FY18 | FY19 | FY20 | FY21 | FY22 | Average | ||
Earnings per Share ($) | 2.11 | 2.20 | 2.47 | 3.47 | 3.26 | ||
Average Market Price ($) | 34.3 | 34.1 | 29.5 | 38.6 | 38.7 | ||
Historical P/E | 16.2x | 15.5x | 11.9x | 11.1x | 11.9x | 13.3x | |
Source: Company Financials, Yahoo Finance, Author's Estimates |
Multiplying the average P/E multiple with the forecast earnings per share of $3.38 gives a target price of $45.10 for the end of 2023. This price target implies a 16.3% upside from the February 14 closing price.
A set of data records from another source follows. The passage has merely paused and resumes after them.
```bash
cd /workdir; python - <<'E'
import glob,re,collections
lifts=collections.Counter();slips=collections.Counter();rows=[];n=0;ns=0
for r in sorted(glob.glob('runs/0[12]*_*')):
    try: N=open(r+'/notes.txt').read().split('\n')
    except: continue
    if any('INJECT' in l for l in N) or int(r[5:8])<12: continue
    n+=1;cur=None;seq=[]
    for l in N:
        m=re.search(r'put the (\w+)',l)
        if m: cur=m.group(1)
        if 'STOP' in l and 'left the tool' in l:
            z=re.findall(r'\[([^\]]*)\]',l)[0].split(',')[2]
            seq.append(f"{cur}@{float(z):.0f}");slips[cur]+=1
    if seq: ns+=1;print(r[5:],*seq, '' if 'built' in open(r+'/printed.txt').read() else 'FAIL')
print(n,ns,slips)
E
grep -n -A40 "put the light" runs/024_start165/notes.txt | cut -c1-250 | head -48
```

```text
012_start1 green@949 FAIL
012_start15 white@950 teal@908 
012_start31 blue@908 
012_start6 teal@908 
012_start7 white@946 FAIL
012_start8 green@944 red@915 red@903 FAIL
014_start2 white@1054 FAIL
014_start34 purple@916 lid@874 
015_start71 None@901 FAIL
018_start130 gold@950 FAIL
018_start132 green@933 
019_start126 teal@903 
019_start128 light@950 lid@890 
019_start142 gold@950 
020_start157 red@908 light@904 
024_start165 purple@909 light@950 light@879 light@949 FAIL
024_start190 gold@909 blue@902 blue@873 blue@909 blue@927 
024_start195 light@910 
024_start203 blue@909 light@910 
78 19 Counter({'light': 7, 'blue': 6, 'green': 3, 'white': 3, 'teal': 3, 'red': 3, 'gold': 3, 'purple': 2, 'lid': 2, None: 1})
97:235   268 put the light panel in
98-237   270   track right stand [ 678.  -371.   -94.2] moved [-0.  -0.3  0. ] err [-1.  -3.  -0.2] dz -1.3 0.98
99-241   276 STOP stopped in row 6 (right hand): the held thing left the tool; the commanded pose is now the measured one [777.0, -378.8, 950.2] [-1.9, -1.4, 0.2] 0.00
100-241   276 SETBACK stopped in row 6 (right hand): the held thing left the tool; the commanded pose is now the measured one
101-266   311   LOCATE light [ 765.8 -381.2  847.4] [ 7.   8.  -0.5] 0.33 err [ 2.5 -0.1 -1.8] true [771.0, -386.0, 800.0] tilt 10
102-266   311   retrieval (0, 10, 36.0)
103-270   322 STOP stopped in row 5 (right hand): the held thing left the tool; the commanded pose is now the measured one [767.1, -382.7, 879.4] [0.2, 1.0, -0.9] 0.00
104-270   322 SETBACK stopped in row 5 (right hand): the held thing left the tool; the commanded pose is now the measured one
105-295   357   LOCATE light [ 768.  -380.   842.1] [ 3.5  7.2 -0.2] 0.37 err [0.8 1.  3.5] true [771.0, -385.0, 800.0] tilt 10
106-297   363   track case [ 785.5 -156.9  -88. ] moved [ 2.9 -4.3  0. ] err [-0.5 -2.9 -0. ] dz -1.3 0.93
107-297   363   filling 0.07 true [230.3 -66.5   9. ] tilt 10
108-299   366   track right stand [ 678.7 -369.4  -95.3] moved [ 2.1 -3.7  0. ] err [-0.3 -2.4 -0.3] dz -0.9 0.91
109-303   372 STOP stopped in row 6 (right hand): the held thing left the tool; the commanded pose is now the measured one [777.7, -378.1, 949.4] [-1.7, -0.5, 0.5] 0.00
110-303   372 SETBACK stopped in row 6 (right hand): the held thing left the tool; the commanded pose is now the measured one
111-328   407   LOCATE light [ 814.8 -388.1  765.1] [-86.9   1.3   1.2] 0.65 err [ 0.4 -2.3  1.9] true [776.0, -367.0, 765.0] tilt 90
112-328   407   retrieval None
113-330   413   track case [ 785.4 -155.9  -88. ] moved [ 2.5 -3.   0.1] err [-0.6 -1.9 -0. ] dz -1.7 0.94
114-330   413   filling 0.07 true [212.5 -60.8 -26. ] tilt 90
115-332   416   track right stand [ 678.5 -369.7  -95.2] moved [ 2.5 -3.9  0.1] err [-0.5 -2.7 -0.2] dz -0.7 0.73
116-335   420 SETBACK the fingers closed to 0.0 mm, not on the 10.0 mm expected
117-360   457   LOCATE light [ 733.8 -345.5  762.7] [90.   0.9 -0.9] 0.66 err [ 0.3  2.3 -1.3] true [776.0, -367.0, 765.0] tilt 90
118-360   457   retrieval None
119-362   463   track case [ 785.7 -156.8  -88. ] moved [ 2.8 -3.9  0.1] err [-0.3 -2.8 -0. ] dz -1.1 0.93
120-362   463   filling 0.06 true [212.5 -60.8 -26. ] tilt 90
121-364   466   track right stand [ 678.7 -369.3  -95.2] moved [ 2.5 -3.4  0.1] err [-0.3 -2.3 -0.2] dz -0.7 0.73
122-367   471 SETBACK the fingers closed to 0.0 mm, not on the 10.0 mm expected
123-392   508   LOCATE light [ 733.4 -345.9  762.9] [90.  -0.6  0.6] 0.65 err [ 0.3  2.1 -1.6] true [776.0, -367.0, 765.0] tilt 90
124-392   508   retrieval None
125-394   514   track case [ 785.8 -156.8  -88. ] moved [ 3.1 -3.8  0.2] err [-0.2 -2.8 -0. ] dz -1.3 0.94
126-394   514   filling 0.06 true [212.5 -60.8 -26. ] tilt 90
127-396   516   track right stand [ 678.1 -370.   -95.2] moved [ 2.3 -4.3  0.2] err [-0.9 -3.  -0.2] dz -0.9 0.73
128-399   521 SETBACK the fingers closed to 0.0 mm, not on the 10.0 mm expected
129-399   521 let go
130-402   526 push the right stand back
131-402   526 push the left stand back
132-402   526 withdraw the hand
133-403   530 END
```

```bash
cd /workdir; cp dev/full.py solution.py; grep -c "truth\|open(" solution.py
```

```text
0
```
The following table shows the sensitivity of the target price to the P/E ratio.
P/E Multiple | 11.3x | 12.3x | 13.3x | 14.3x | 15.3x |
EPS 2023 ($) | 3.38 | 3.38 | 3.38 | 3.38 | 3.38 |
Target Price ($) | 38.3 | 41.7 | 45.1 | 48.4 | 51.8 |
Market Price ($) | 38.8 | 38.8 | 38.8 | 38.8 | 38.8 |
Upside/(Downside) | (1.2)% | 7.5% | 16.3% | 25.0% | 33.7% |
Source: Author's Estimates |
Equally weighting the target prices from the two valuation methods gives a combined target price of $39.80, which implies a 2.6% upside from the current market price. Adding the forward dividend yield gives a total expected return of 6.4%. Hence, I'm maintaining a hold rating on Southside Bancshares.